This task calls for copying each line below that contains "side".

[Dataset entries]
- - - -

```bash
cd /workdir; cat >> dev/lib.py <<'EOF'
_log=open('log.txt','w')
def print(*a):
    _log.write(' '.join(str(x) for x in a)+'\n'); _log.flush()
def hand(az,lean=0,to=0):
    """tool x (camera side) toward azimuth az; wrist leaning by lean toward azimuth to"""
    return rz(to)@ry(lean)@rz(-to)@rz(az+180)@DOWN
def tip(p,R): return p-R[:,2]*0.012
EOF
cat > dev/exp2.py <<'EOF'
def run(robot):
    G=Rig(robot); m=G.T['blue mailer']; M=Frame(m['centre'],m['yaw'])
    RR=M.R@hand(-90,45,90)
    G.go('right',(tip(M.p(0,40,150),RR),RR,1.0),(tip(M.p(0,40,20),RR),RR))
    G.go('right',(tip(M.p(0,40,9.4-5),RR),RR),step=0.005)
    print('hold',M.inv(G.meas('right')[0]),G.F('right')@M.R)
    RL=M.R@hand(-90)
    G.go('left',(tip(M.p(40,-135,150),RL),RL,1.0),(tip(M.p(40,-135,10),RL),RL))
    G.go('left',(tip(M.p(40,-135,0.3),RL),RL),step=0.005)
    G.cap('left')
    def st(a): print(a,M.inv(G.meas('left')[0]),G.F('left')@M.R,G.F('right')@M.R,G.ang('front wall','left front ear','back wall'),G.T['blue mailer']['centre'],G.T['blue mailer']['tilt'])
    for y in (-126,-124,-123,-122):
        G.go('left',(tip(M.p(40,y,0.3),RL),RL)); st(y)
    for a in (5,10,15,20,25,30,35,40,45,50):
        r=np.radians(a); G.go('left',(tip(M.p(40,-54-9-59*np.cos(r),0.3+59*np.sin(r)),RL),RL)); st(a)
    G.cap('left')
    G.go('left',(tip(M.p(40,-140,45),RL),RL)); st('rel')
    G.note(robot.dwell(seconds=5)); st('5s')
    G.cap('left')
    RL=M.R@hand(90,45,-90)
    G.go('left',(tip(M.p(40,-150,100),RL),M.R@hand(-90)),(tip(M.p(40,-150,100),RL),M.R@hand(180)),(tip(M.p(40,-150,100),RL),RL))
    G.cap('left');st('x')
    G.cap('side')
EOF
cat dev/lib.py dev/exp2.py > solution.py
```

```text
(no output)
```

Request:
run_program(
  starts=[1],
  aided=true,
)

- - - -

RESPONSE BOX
    """tool x (camera side) toward azimuth az; wrist leaning by lean toward azimuth to"""
    G.cap('side')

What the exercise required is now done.